The final went to a replay at Old Trafford 18 days later – the Wembley pitch had finally had enough – in a game which became a virtual contest of brutality as soon as Ron Harris, affectionately known as ‘Chopper’, clipped Eddie’s wings inside 10 minutes. Gray was nullified by Harris by fair means or foul, whilst David Webb, the man so tormented by Gray, found salvation in a header-cum-facer during extra time. Leeds were trophyless and quite literally broken. And that was their season.

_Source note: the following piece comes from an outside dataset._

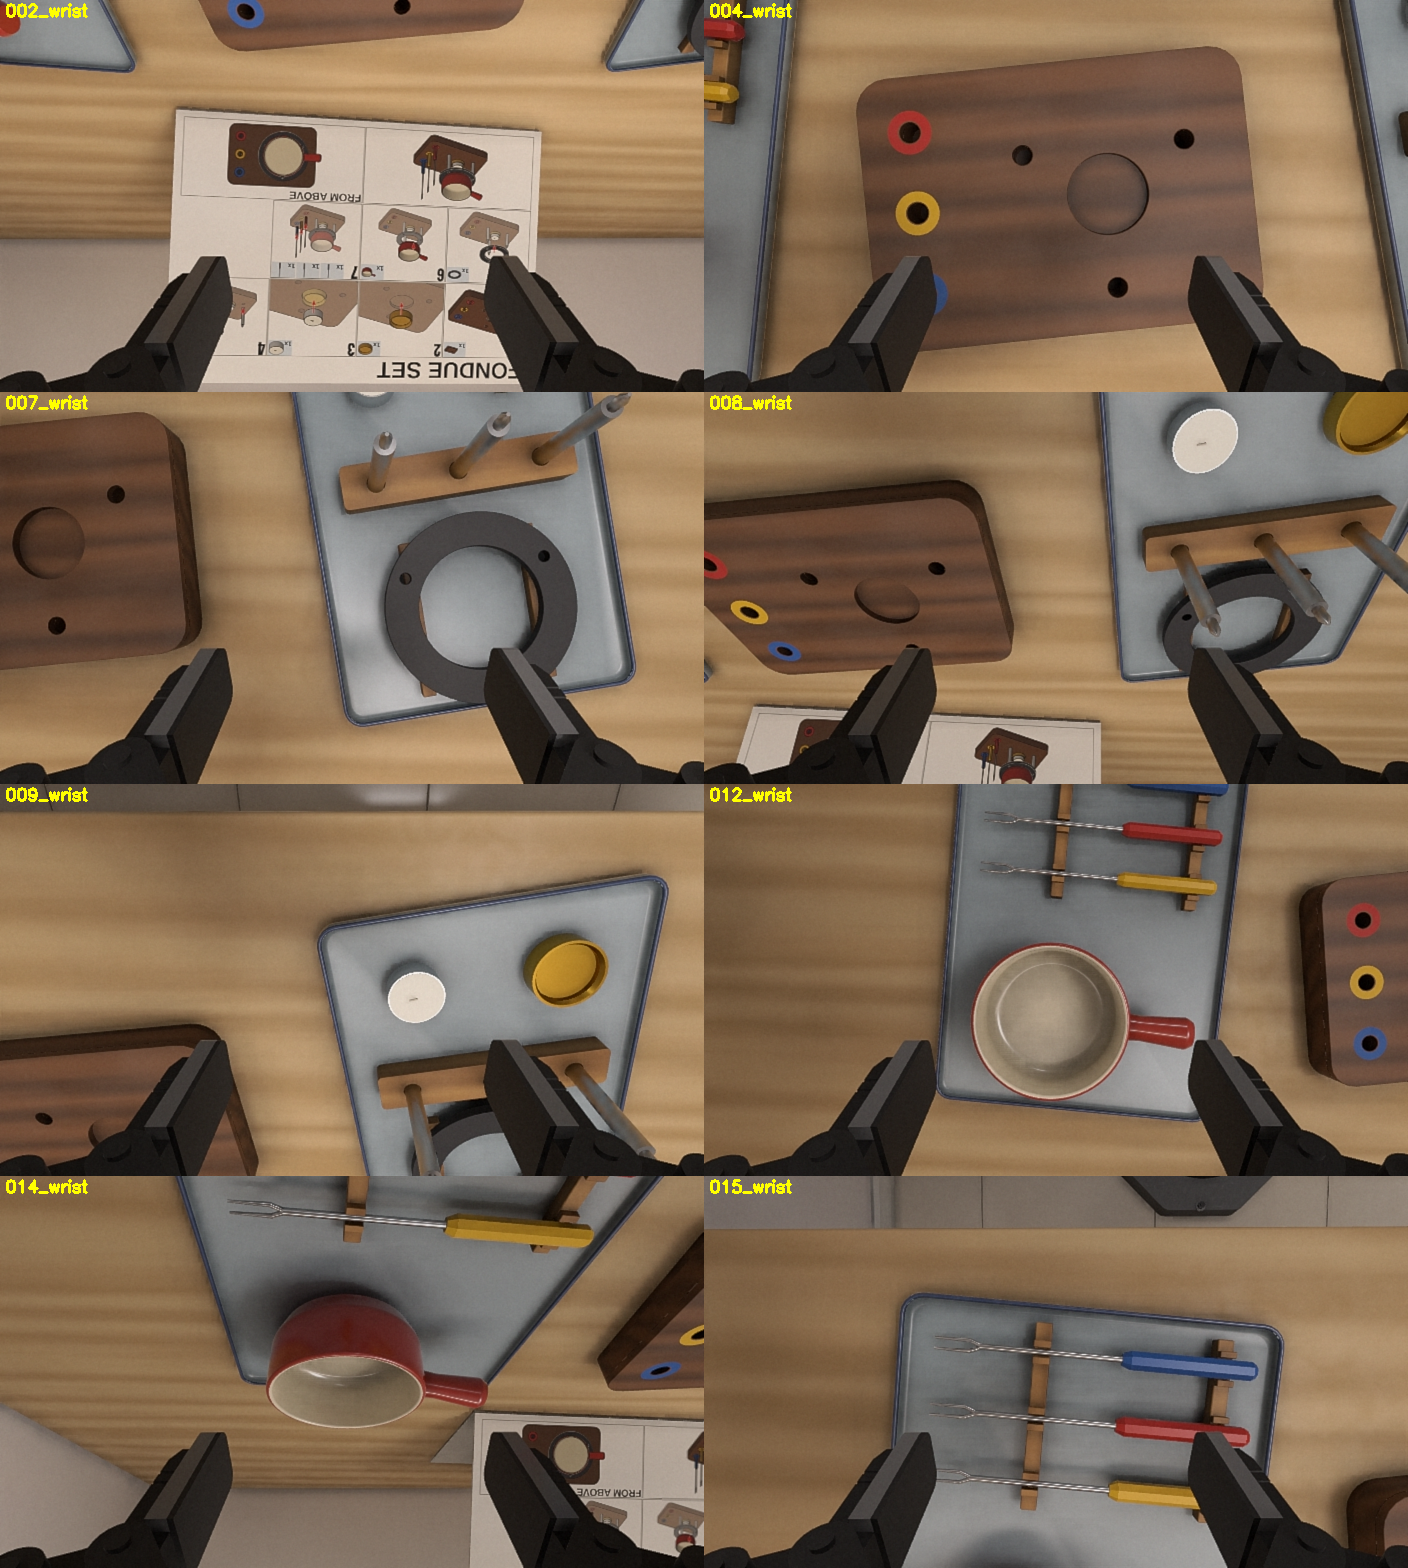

Gray would go on to play just 82 league games between 1970 and 1975. His thigh problem, seemingly so innocuous when it first surfaced in a reserve game during his teens, never really left him. Yet neither, thankfully, did the unerring skill and boyish impudence that made Gray such a warm brew of a player during that cold and ultimately ill-fated April month. Gray was a permanent rebuttal to the ‘Dirty Leeds’ epithet which pulled at United like a figurative Chopper Harris during the Revie days. Like so many stereotypes, it only ever told half of the story.
Asked in his later days what he made of the unforgiving pace and rhythm of the modern game, Gray, aptly, swapped speed and complexity for tone and timbre. Whenever he received the ball, he said, his first thought was to look up and play it forwards: “Now that’s quick.” In that, Gray was the quickest of them all.
Those two goals, that one Wembley performance, these were testaments to the speed and attacking verve of a mind and body perfectly attuned and perfectly in tune. Veritable mud baths those 1970s post-winter pitches may have been, but Gray left no footprints – except in the minds of those lucky enough to have seen him play.